Studying the cosmic microwave background (CMB) allows us to test models of inflation in the early universe, the formation of large-scale structures across cosmic time, and the standard model of particle physics. Although next-generation telescopes will observe the CMB at new levels of precision, the primary challenge will be to reduce systematic uncertainties. This project will develop new analysis techniques that can reap the benefit of these forthcoming highly sensitive CMB experiments. Existing partnerships in the Chicago area will be leveraged to train students from underrepresented backgrounds in computation and data science. Mentoring postdoctoral researchers and graduate students in cosmology and data science will be used to develop opportunities and skillsets for underrepresented groups in research environments.
The work involves creating deep neural networks to perform high signal-to-noise extraction of information, to enable improved limits on r, the tensor-to-scalar ratio, and to increase the number of detected galaxy clusters at higher redshifts and lower masses.

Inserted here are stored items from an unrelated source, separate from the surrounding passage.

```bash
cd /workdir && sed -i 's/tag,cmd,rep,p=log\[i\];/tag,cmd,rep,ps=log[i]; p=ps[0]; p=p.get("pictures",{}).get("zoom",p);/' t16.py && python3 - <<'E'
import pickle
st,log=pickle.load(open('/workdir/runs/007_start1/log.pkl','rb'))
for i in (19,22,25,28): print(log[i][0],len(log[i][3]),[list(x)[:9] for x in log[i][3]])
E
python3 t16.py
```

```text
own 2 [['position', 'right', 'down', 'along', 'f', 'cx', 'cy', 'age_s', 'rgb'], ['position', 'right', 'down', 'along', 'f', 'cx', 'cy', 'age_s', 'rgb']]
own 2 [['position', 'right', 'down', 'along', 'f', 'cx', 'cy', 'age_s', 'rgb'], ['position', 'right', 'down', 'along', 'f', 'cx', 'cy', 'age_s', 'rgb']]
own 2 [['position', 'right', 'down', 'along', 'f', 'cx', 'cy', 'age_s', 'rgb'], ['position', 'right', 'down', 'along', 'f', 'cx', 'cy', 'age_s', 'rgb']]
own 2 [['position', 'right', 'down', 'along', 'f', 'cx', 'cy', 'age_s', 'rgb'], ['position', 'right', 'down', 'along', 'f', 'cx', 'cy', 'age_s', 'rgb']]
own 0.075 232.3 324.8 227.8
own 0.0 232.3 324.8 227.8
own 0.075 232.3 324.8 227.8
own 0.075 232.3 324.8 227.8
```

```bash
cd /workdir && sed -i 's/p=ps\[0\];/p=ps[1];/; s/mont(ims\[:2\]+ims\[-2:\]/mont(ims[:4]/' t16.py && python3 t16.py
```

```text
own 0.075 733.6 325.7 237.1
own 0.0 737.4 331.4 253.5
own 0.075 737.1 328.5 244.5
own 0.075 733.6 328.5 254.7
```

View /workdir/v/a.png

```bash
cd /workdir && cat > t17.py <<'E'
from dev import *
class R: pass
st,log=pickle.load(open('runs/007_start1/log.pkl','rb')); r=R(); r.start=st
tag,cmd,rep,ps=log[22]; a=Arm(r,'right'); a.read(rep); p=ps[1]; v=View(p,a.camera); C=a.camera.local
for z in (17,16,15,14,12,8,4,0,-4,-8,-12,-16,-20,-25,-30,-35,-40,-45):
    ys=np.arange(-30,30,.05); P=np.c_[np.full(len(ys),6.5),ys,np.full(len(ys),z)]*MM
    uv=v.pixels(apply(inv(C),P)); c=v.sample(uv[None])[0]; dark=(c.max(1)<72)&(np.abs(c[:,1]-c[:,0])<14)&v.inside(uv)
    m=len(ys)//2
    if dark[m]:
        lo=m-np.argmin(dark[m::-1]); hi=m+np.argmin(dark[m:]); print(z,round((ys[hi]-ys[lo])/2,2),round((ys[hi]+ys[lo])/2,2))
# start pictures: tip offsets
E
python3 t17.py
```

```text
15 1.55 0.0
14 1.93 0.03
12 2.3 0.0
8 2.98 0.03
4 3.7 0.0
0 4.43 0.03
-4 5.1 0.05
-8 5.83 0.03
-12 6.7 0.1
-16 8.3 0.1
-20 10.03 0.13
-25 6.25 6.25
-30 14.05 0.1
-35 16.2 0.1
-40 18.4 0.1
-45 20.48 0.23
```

The study will use both mock data and data from the South Pole Telescope (SPT) to: 1) produce an extensible framework for the fast simulation of mock CMB data sets; 2) use neural networks to perform galactic and extragalactic foreground cleaning and delensing; 3) use deep learning classfication and regression to complement existing galaxy clusterfinding algorithms. Tools developed for this CMB application will have cross-cutting effects on other sciences, and on the science of deep learning itself.
This award reflects NSF's statutory mission and has been deemed worthy of support through evaluation using the Foundation's intellectual merit and broader impacts review criteria.